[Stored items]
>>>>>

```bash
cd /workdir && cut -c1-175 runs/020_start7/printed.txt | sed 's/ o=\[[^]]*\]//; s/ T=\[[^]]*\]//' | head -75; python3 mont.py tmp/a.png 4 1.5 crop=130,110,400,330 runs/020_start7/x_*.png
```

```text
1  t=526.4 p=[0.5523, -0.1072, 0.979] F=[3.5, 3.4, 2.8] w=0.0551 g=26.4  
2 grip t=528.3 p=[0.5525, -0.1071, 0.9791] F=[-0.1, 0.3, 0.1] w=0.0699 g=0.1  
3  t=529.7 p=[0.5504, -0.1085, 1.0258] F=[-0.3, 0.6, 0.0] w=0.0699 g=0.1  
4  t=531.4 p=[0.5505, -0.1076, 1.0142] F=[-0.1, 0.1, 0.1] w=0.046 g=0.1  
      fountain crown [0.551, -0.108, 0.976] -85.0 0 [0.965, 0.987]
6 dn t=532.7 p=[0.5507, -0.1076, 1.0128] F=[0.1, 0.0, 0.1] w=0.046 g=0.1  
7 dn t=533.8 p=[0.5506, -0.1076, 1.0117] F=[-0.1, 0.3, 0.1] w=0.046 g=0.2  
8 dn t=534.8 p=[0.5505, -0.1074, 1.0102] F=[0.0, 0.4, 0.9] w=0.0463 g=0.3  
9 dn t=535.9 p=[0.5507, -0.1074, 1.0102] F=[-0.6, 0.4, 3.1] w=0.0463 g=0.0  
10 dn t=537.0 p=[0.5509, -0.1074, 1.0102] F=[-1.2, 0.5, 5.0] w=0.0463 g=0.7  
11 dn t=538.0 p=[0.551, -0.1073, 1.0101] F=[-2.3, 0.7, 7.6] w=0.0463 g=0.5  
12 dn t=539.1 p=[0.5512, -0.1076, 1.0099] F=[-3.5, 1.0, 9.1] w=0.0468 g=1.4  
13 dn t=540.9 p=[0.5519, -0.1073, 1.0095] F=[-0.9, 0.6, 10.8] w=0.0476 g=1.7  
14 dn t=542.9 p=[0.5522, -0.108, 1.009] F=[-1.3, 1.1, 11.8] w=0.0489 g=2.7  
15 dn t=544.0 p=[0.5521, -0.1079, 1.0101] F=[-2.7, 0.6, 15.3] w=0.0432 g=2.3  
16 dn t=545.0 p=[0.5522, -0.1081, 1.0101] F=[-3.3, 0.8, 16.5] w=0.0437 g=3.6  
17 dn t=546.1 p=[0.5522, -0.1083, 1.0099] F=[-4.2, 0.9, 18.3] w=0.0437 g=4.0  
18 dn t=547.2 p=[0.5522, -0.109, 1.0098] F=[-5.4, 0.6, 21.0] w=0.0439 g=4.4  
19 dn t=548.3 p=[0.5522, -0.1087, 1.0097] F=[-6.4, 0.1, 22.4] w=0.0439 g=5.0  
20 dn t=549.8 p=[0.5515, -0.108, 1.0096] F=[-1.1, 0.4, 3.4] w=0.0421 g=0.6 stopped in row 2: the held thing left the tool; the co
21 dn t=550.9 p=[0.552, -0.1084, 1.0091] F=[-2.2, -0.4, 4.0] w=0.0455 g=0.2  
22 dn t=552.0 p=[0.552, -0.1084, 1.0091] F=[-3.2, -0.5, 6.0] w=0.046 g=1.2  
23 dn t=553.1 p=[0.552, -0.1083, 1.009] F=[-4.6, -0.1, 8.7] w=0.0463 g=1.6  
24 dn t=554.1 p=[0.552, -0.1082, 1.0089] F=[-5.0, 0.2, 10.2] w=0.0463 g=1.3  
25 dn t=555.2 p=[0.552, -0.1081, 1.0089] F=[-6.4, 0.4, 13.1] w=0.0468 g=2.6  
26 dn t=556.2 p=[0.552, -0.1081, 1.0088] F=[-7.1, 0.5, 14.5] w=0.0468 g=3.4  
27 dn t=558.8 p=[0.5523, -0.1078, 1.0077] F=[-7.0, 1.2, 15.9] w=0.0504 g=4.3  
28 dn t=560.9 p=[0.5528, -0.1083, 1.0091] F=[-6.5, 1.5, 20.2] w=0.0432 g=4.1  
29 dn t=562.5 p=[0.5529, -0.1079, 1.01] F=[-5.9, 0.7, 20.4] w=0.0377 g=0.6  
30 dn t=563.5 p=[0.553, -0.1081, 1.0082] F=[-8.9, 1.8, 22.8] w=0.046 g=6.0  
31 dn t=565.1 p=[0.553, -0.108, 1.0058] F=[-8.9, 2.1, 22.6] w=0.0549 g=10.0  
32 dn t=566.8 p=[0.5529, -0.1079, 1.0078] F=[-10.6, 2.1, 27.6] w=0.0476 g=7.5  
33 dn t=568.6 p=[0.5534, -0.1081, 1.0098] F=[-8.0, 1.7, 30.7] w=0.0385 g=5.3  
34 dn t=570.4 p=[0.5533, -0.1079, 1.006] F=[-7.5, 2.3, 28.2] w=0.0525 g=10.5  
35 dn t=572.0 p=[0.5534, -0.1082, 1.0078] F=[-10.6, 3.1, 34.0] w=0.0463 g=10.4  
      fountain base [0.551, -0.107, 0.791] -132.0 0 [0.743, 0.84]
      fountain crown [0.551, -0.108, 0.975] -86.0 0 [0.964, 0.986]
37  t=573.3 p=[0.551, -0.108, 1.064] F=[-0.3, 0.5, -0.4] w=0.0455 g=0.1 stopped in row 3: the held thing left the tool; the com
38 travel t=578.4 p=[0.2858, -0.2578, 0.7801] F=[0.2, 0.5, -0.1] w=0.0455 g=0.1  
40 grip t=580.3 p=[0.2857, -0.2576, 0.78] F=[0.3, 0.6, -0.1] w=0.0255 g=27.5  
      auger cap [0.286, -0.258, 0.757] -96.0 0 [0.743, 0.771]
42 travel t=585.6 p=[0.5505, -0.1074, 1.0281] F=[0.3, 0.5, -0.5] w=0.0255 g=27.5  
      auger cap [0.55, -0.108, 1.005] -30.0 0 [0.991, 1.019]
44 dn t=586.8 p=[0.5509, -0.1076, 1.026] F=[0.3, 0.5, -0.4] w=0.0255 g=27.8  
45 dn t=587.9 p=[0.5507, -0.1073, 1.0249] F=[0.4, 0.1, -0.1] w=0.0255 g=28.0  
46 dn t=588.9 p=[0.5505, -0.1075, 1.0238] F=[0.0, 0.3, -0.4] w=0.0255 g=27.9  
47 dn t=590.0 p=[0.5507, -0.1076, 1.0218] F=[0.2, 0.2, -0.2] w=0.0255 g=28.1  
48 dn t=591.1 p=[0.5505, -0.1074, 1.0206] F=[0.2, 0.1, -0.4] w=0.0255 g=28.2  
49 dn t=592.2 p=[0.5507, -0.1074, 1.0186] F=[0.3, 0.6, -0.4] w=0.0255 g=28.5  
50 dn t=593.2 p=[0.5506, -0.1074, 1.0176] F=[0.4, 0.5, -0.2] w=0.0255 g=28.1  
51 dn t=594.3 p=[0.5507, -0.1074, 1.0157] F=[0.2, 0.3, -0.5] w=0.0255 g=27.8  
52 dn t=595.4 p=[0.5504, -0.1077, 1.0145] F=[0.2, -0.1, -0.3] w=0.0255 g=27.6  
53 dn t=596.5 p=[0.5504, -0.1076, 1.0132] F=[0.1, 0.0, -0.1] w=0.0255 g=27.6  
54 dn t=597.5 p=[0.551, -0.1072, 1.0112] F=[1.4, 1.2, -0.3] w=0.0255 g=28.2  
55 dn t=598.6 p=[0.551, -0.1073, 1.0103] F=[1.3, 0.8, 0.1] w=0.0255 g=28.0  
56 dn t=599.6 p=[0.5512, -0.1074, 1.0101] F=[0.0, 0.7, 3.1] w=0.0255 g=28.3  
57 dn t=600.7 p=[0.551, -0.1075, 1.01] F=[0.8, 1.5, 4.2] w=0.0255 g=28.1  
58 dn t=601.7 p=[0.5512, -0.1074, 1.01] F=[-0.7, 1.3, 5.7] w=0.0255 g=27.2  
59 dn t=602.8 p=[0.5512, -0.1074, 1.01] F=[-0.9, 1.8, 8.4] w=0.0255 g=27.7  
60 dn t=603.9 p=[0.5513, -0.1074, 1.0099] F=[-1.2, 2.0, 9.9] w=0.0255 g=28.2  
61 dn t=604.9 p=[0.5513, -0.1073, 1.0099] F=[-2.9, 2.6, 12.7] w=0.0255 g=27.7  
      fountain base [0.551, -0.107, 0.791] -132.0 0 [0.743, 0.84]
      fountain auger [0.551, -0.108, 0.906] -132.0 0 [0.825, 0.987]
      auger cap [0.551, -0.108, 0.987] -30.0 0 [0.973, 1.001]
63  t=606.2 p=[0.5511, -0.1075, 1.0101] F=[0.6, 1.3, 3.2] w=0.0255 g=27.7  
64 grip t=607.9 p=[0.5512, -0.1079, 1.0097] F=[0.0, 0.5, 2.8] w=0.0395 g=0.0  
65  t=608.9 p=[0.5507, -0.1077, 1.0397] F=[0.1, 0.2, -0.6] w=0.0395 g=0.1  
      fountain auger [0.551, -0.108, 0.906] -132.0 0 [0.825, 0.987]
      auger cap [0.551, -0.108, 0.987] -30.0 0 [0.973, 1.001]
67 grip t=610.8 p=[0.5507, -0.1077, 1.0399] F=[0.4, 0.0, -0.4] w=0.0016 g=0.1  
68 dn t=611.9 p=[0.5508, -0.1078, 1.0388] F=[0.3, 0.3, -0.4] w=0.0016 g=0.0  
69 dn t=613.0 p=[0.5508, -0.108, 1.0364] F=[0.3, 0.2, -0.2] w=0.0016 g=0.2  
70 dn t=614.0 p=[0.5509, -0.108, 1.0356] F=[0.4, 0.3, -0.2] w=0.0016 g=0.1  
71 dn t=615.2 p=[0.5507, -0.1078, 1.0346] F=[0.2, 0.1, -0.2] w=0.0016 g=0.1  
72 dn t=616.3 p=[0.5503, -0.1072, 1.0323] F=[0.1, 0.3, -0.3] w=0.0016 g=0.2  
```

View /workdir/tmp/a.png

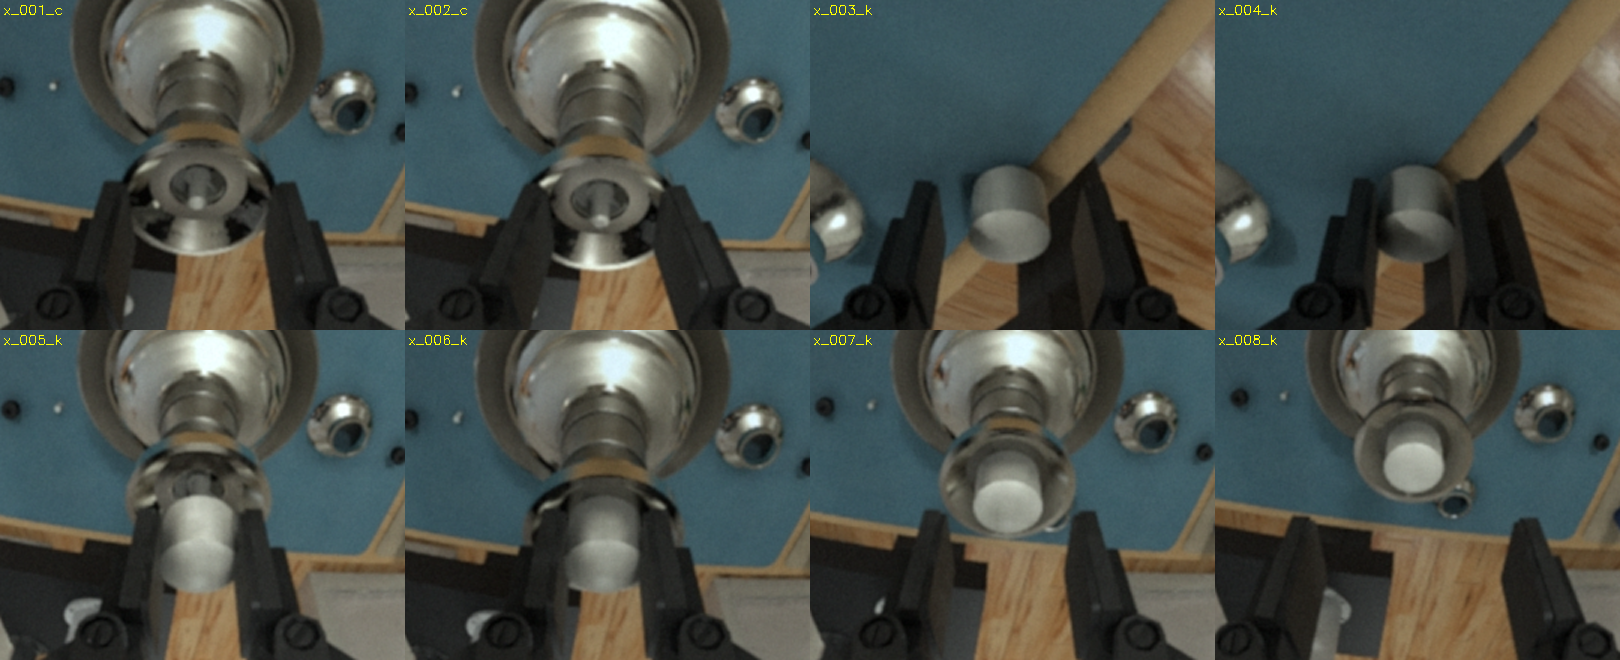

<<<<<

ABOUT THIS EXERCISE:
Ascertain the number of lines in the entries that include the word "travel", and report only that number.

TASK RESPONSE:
2